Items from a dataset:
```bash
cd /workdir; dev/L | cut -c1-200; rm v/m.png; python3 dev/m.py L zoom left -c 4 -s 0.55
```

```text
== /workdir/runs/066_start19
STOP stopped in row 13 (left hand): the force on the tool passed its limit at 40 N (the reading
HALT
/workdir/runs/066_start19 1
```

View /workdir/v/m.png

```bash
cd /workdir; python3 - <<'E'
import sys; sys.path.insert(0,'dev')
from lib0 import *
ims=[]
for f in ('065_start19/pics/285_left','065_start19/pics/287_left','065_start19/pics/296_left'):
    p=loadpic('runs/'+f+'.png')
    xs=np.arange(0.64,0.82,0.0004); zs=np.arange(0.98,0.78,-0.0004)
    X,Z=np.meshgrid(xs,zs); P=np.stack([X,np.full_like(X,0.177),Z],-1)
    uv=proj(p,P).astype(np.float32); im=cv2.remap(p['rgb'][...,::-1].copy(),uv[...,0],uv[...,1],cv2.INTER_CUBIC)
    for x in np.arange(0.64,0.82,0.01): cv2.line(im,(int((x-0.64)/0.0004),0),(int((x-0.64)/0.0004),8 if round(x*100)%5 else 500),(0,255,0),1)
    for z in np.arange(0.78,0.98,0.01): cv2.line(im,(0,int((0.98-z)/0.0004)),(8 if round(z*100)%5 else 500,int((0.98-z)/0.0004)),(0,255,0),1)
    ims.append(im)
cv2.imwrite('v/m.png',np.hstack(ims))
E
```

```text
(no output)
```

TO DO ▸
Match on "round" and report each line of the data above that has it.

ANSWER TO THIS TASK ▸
    for x in np.arange(0.64,0.82,0.01): cv2.line(im,(int((x-0.64)/0.0004),0),(int((x-0.64)/0.0004),8 if round(x*100)%5 else 500),(0,255,0),1)
    for z in np.arange(0.78,0.98,0.01): cv2.line(im,(0,int((0.98-z)/0.0004)),(8 if round(z*100)%5 else 500,int((0.98-z)/0.0004)),(0,255,0),1)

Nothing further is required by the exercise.